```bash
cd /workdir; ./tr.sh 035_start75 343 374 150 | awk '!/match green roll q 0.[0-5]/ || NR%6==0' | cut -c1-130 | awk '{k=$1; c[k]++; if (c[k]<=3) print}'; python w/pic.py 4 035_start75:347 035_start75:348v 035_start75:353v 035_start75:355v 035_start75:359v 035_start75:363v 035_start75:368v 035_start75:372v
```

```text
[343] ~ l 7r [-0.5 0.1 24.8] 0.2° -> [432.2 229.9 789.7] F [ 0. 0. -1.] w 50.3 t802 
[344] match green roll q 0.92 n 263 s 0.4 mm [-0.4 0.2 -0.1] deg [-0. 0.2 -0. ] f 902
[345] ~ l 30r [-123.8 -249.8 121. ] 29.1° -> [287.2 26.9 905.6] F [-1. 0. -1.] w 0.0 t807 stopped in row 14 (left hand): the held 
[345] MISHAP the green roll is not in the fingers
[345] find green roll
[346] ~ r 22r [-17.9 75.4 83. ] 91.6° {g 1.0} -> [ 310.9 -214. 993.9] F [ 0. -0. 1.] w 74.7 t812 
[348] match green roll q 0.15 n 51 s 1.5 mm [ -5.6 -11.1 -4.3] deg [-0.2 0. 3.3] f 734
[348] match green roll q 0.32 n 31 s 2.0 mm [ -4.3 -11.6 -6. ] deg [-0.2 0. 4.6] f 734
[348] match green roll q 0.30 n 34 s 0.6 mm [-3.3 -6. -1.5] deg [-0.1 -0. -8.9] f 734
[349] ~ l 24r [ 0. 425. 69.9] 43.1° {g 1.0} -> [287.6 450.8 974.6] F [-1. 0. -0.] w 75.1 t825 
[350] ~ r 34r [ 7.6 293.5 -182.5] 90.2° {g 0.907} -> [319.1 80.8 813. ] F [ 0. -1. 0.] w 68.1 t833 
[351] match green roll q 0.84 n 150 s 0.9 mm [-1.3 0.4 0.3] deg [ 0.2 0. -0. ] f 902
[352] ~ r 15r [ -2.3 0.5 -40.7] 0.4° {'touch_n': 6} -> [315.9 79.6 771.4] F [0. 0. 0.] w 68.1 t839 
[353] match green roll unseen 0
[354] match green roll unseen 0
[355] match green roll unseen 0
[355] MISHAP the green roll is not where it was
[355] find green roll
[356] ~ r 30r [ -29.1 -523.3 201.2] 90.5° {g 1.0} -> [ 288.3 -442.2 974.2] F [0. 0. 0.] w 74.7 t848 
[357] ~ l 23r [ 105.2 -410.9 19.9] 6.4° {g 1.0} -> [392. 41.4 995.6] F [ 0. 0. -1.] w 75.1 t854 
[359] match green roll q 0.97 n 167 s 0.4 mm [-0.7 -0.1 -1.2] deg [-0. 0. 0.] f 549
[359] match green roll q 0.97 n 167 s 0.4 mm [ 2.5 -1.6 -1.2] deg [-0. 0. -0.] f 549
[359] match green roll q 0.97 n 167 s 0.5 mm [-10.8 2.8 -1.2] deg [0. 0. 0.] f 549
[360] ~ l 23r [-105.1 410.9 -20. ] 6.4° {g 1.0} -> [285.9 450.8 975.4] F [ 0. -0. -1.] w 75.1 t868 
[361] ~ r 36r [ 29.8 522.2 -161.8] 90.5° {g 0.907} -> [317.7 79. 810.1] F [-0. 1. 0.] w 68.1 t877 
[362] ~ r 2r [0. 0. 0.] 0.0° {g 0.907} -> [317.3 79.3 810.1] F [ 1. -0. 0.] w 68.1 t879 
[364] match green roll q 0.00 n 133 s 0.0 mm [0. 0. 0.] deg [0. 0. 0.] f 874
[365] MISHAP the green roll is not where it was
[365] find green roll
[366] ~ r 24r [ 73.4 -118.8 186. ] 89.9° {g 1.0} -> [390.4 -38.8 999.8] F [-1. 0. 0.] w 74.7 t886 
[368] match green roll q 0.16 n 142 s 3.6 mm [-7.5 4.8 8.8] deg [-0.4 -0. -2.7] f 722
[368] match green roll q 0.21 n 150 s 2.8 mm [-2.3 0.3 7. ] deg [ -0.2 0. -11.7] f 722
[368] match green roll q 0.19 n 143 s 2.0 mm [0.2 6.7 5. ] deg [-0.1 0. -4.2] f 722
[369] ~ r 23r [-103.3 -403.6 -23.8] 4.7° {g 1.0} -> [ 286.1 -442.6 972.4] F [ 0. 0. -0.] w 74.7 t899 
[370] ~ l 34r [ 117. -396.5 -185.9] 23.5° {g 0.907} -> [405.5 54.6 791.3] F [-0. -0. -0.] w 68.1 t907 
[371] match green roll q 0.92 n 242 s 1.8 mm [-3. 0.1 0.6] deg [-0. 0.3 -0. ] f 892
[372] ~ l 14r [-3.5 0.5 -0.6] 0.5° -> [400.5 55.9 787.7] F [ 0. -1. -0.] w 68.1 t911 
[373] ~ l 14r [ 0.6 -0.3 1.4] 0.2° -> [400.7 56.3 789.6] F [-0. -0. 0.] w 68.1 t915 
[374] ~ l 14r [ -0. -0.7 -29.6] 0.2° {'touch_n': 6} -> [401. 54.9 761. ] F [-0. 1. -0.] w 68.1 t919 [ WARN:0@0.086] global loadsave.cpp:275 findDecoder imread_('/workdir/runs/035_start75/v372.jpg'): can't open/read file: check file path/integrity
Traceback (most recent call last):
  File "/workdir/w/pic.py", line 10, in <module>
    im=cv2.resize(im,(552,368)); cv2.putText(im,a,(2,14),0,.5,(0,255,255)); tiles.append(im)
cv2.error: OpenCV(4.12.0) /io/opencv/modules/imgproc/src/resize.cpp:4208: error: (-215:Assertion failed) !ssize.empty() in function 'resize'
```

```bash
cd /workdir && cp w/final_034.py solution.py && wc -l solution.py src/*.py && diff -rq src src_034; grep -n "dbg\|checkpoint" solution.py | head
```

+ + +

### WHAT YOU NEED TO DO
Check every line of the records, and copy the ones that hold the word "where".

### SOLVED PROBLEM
[355] MISHAP the green roll is not where it was
[365] MISHAP the green roll is not where it was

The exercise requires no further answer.